Researchers from Sichuan University examined whether the timing of antihypertensive medication impacts nocturnal blood pressure control in adults with hypertension. The trial, conducted between June 2022 and April 2024 across 15 hospitals in China, included 720 participants without cardiovascular disease.

Participants were randomly assigned to take a single-pill combination of olmesartan (20 mg) and amlodipine (5 mg) either in the morning (6–10 AM) or at bedtime (6–10 PM) for 12 weeks.

Methodology

Blood pressure was measured using both office and ambulatory monitoring at baseline, 4 weeks, 8 weeks, and 12 weeks. Dose adjustments were permitted based on readings at weeks 4 and 8. The main endpoint was the change in nighttime systolic blood pressure after 12 weeks.

Key Findings

• Greater nocturnal BP reduction: Bedtime dosing reduced nighttime systolic BP by an additional 3.0 mm Hg compared with morning dosing.

• Higher control rates: 79% of the bedtime group achieved nocturnal BP control vs 69.8% in the morning group.

• Less medication titration: Only 52.7% in the bedtime group required increased dosage at week 4, compared with 61.5% in the morning group.
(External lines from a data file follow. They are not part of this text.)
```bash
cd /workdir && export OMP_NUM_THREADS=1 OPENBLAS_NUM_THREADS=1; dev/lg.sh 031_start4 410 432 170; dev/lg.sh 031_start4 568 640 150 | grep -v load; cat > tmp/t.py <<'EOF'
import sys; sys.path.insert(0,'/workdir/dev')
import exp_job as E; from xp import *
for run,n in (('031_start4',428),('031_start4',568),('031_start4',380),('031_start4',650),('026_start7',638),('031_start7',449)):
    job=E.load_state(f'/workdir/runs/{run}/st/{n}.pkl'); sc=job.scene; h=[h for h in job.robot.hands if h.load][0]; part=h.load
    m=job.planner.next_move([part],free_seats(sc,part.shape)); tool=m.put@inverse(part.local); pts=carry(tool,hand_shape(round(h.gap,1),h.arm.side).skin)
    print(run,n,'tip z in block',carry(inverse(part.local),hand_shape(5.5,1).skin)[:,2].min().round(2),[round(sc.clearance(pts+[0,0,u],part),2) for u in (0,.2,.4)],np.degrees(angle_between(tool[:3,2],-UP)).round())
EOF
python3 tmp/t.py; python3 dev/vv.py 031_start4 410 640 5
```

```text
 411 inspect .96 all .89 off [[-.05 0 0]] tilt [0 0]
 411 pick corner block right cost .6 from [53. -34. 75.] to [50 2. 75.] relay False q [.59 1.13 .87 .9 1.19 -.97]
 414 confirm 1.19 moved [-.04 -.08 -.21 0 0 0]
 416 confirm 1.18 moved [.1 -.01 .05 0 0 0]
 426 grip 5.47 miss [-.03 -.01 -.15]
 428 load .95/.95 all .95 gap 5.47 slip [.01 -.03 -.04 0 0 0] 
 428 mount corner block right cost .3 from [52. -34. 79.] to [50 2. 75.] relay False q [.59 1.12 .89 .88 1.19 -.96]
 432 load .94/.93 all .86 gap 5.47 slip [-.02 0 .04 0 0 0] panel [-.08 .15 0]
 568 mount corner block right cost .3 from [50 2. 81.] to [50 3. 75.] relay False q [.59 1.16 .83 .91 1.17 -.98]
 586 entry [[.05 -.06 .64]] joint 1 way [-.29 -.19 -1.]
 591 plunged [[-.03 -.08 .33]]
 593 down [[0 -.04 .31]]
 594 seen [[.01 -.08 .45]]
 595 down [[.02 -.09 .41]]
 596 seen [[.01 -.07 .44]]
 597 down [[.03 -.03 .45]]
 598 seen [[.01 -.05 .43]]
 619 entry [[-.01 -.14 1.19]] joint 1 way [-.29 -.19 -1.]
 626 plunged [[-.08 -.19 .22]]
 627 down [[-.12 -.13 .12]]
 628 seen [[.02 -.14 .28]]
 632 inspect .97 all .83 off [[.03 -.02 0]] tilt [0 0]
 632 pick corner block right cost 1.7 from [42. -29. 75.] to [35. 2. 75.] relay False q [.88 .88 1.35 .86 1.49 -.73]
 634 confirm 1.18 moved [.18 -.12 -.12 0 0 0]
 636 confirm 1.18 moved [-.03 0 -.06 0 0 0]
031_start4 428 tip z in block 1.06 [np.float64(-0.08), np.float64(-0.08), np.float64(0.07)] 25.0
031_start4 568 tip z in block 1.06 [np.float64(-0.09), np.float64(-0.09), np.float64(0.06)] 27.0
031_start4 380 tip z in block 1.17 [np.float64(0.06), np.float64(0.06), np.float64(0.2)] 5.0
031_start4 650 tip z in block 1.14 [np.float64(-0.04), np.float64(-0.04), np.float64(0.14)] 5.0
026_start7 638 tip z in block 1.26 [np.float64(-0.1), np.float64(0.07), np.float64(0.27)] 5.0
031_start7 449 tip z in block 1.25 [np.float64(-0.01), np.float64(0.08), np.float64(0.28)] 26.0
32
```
• Improved circadian rhythm: Better overall day-night BP pattern without compromising daytime or 24-hour BP control.

• No added safety risk: No difference in nocturnal hypotension incidence between groups.

Implications for Practice

For patients without cardiovascular disease, bedtime dosing of olmesartan-amlodipine could offer a simple, non-invasive strategy to improve nighttime blood pressure control and overall circadian rhythm. This may be particularly relevant for those with elevated nocturnal BP - a known risk factor for cardiovascular events. However, applicability to other populations, including those with cardiovascular disease or different ethnic backgrounds, remains to be studied.

Healthcare providers should weigh the potential benefits of bedtime dosing against patient-specific factors, medication adherence patterns, and availability of ambulatory blood pressure monitoring to guide therapy.